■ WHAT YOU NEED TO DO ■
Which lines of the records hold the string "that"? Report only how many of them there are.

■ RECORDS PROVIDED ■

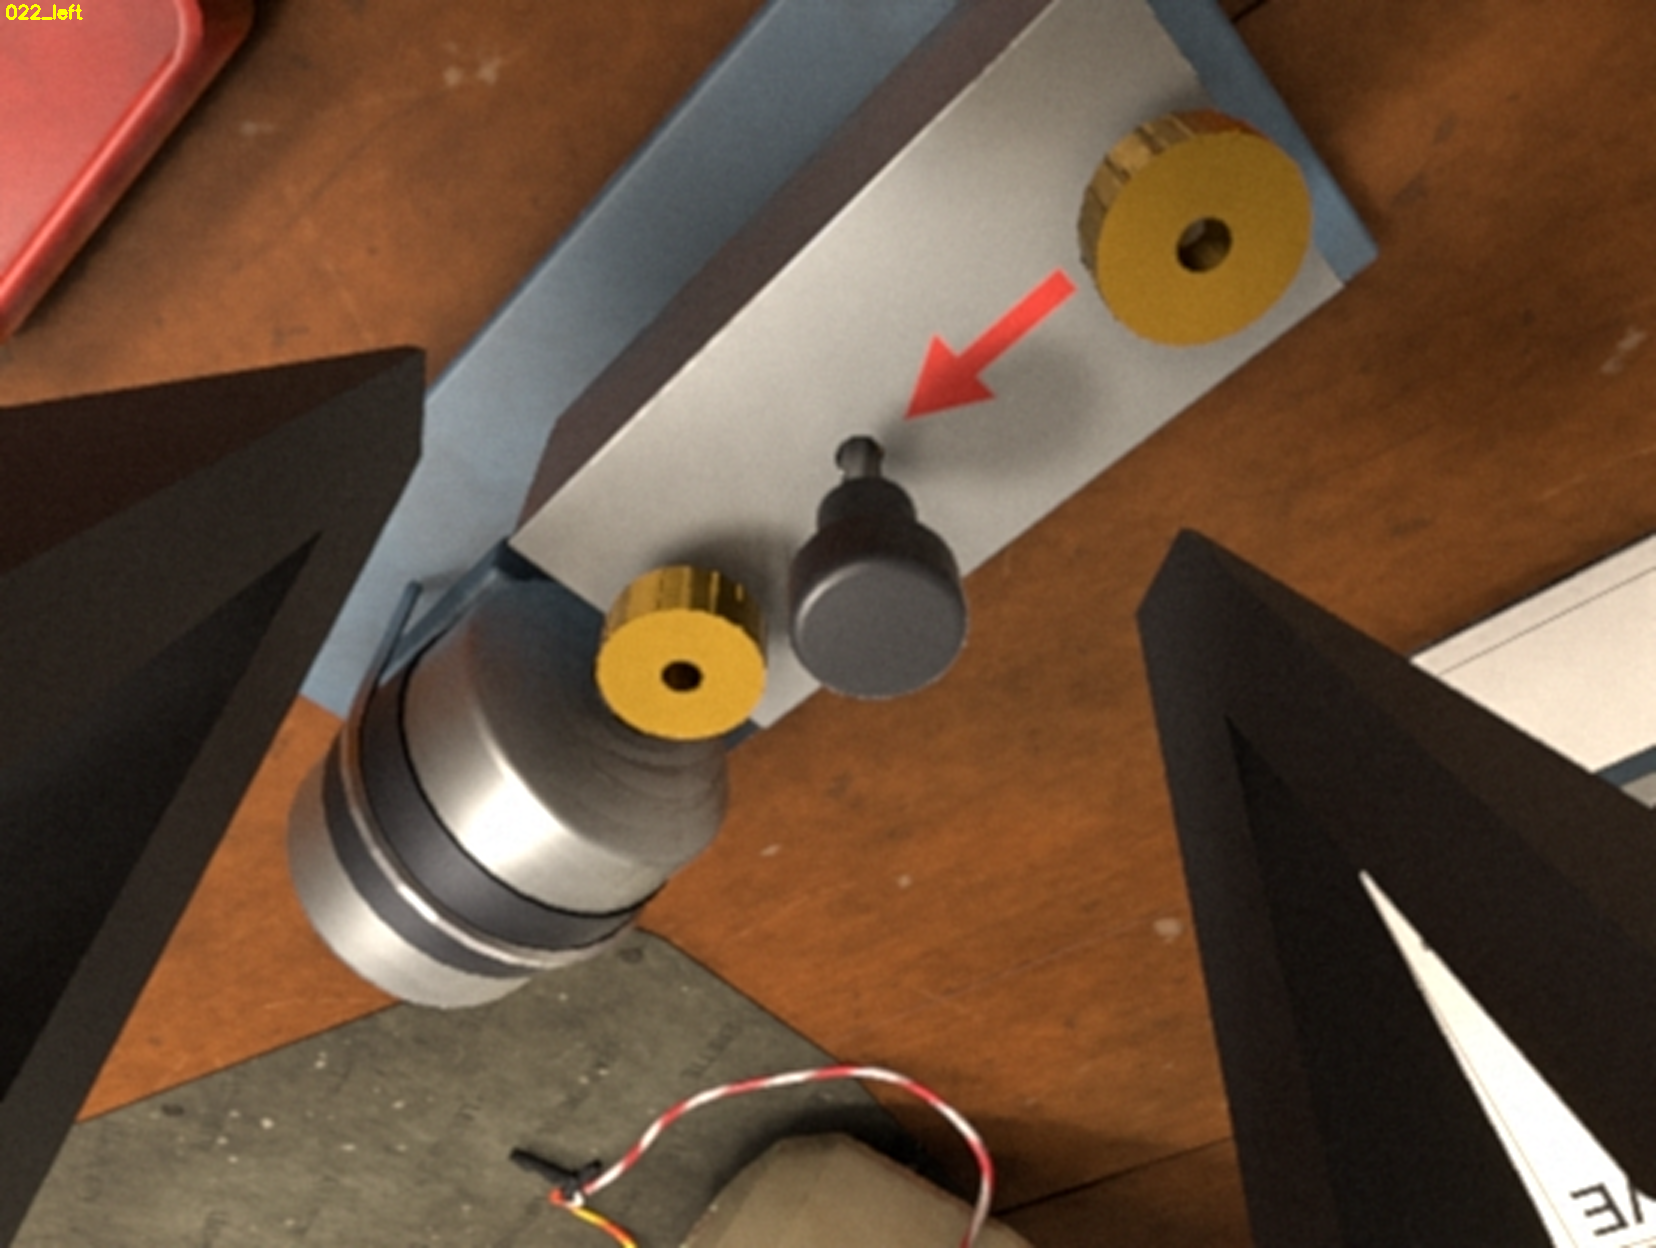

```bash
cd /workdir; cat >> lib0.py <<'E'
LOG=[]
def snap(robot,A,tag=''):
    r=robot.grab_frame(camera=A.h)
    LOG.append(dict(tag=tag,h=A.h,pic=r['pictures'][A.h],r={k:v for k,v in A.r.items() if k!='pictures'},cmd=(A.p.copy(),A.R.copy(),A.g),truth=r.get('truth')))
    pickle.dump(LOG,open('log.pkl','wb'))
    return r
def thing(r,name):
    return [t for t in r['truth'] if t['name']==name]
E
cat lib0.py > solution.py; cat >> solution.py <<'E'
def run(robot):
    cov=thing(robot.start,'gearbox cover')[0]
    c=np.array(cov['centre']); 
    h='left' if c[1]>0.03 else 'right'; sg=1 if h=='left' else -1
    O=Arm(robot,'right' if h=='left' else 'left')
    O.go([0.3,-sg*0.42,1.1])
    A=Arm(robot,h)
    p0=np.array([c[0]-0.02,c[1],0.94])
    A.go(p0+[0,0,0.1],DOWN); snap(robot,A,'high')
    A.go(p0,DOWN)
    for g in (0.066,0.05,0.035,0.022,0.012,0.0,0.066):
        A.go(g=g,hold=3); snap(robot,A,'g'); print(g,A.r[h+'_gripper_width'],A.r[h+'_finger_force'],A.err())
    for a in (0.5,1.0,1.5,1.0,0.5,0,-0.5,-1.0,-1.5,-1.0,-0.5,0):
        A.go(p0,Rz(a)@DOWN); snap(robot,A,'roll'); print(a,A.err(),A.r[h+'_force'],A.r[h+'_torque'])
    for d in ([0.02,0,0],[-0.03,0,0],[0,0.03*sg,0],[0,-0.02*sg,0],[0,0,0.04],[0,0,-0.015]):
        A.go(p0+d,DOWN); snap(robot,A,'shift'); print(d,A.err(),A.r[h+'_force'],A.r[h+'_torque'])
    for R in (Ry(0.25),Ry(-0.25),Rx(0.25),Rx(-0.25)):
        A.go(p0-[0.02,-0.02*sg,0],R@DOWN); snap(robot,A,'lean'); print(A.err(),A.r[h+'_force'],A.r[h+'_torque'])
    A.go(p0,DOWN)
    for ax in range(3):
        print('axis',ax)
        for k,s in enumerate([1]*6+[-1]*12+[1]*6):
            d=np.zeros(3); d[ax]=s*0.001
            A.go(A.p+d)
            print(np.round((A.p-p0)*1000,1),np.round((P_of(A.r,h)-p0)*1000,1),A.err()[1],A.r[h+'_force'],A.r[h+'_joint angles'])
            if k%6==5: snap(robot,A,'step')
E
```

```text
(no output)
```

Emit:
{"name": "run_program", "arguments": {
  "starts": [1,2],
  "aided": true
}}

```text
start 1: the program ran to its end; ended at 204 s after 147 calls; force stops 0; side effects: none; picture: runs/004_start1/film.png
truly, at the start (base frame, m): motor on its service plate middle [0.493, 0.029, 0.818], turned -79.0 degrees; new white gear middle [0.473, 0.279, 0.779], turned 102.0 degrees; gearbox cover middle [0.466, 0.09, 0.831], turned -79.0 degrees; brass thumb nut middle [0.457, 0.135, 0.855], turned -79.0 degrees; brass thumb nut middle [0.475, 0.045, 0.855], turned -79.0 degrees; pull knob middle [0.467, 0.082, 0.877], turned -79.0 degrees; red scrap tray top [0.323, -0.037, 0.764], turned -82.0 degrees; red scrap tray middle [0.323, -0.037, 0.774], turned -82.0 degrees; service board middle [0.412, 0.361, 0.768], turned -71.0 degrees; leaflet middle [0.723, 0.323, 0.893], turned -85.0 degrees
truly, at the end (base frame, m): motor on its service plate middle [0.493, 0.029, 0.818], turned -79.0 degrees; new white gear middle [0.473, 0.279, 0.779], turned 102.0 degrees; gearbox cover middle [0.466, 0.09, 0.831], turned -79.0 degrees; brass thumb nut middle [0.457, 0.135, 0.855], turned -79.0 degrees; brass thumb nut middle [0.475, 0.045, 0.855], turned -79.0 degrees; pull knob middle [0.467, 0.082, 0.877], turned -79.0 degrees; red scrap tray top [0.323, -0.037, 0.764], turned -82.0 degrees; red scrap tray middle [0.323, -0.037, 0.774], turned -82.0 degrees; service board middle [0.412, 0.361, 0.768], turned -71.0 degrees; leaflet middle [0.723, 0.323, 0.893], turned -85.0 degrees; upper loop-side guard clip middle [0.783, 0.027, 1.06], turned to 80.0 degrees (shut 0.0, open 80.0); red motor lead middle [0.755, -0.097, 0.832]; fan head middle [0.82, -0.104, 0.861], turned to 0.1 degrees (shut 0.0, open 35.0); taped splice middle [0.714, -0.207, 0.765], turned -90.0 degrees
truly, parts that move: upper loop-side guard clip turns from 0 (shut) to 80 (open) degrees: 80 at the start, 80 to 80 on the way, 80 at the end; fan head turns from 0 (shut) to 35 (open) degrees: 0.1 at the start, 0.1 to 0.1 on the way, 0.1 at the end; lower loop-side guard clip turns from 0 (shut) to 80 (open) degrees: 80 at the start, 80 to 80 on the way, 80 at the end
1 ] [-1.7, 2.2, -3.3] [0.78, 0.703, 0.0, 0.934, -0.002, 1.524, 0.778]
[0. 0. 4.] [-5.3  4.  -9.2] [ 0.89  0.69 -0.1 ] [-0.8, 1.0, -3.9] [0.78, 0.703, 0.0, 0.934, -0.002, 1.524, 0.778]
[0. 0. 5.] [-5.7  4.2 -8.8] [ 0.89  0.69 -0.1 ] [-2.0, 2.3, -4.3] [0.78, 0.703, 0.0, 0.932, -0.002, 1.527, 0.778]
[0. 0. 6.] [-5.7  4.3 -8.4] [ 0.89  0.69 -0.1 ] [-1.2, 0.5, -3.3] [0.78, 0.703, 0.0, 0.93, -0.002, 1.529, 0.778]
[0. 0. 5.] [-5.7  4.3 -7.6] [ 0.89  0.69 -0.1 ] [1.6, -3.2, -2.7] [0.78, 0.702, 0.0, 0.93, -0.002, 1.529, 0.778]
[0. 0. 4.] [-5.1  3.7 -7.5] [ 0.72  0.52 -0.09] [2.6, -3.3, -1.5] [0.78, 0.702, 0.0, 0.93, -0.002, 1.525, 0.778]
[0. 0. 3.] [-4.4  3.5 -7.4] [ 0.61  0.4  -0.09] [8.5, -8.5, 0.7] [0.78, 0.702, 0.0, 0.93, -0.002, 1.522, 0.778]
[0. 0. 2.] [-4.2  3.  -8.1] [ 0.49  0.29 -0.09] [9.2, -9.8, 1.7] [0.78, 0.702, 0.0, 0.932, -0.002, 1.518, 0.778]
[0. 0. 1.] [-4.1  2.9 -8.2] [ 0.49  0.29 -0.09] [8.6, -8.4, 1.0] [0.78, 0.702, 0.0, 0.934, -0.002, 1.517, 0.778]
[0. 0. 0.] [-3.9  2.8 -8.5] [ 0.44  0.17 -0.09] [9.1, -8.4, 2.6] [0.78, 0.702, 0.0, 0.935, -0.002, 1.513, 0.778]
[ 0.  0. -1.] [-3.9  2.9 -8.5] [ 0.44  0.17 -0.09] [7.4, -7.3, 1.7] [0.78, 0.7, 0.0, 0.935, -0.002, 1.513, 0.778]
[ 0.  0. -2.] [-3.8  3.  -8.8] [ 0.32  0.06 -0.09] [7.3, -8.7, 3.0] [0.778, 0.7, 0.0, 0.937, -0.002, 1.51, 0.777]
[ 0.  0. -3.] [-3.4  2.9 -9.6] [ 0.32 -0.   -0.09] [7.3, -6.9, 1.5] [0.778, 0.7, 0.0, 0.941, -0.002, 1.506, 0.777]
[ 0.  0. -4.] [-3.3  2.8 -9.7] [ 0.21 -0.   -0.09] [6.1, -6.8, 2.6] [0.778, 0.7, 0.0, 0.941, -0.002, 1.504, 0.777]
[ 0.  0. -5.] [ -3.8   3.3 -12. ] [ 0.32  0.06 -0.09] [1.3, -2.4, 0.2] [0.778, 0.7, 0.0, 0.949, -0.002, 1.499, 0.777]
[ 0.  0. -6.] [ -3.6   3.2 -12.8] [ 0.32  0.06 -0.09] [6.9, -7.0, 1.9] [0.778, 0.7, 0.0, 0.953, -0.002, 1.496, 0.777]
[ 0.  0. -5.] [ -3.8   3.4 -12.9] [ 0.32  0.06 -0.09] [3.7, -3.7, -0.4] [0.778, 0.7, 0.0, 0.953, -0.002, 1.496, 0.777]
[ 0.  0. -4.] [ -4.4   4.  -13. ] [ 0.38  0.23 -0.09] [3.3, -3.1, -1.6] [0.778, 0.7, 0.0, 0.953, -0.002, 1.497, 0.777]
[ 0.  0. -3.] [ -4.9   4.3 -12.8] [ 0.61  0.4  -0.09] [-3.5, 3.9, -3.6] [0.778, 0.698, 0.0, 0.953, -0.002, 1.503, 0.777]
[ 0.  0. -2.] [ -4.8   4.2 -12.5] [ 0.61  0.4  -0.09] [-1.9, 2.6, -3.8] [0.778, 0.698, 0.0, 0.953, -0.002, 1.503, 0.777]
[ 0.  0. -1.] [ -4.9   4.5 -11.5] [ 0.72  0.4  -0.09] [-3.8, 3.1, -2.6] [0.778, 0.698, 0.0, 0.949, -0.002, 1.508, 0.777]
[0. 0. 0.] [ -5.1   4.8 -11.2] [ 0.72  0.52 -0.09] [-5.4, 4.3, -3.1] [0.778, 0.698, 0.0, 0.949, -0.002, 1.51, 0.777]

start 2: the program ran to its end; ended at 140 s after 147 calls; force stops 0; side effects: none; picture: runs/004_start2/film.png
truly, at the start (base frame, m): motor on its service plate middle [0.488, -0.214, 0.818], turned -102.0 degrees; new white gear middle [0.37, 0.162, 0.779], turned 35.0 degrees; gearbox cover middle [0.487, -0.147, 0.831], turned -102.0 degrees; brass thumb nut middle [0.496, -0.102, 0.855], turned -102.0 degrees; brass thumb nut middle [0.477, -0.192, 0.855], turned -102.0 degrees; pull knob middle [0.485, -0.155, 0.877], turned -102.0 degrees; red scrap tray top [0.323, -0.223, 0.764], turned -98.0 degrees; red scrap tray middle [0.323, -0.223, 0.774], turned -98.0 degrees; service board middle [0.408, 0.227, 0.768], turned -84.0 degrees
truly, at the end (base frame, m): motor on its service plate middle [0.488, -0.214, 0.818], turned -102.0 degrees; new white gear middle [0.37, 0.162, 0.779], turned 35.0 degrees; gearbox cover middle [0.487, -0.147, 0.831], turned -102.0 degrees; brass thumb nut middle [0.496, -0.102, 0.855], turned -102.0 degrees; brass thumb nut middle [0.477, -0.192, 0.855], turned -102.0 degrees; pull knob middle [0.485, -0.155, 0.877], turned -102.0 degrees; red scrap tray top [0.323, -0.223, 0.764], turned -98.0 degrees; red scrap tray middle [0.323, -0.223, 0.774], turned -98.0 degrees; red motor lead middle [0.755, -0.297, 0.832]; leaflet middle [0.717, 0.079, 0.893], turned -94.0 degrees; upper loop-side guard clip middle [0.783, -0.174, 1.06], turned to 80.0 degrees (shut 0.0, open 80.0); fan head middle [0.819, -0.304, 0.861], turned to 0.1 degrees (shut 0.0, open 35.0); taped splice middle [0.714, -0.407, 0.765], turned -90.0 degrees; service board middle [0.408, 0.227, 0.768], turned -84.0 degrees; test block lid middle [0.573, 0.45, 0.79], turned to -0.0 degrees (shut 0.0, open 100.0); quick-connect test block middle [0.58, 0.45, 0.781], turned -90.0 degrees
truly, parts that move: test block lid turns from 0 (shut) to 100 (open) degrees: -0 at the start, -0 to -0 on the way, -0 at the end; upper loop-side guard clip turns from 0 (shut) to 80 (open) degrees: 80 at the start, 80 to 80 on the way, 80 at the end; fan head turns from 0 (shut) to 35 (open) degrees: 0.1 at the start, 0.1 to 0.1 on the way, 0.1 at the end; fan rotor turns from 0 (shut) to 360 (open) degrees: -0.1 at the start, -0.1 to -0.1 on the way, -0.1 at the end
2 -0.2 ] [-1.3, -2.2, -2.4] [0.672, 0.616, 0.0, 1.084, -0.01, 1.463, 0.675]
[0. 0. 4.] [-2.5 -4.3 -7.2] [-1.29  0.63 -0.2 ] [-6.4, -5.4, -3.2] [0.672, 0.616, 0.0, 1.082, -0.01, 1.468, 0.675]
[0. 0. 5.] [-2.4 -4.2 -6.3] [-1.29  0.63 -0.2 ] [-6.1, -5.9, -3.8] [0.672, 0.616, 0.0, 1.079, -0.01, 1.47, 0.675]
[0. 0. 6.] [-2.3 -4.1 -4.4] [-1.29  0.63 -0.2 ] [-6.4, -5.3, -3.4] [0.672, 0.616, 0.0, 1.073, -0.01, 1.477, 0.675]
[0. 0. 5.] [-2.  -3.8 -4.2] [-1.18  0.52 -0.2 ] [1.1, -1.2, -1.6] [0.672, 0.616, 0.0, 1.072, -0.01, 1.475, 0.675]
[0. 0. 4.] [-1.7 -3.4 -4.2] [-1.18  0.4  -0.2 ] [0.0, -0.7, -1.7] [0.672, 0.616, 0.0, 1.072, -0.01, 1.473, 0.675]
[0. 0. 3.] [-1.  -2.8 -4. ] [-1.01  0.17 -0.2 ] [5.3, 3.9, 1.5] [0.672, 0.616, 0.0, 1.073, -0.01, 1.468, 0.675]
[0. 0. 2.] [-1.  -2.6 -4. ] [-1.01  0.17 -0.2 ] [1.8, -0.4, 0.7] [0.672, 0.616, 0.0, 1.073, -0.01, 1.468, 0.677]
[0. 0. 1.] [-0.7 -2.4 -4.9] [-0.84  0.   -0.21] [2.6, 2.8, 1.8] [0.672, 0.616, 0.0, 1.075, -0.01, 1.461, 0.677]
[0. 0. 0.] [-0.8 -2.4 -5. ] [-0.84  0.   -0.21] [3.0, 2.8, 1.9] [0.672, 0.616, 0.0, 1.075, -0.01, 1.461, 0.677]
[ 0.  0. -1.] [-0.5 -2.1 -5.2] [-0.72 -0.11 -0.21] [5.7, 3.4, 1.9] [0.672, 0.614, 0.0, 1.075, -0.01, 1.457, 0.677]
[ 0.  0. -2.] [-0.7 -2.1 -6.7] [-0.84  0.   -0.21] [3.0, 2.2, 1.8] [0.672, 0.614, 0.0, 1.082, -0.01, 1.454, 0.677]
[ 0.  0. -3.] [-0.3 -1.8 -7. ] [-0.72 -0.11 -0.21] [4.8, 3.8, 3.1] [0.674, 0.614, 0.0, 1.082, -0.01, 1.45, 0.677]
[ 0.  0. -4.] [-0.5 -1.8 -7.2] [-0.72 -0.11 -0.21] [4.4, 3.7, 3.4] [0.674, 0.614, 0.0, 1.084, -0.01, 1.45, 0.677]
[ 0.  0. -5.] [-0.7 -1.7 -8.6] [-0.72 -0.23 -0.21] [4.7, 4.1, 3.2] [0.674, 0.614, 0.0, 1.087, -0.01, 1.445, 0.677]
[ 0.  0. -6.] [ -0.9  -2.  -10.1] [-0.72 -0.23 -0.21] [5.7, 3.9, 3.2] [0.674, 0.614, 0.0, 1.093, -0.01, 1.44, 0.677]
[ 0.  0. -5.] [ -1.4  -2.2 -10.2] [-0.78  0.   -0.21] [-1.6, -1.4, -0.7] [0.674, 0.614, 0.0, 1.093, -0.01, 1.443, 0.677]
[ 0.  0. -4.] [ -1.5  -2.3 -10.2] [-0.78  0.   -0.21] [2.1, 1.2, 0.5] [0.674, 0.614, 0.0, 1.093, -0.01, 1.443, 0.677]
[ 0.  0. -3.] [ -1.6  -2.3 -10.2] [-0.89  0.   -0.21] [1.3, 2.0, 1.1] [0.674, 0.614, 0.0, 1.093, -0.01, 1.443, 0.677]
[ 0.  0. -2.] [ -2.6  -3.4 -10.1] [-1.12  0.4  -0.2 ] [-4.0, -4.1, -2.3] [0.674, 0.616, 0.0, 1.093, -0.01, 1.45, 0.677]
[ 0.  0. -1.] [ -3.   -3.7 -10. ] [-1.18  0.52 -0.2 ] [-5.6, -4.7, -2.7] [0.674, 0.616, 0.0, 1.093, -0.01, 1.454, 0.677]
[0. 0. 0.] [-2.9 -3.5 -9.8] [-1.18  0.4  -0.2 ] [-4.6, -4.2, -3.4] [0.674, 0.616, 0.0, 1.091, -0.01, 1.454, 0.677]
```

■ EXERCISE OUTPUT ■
2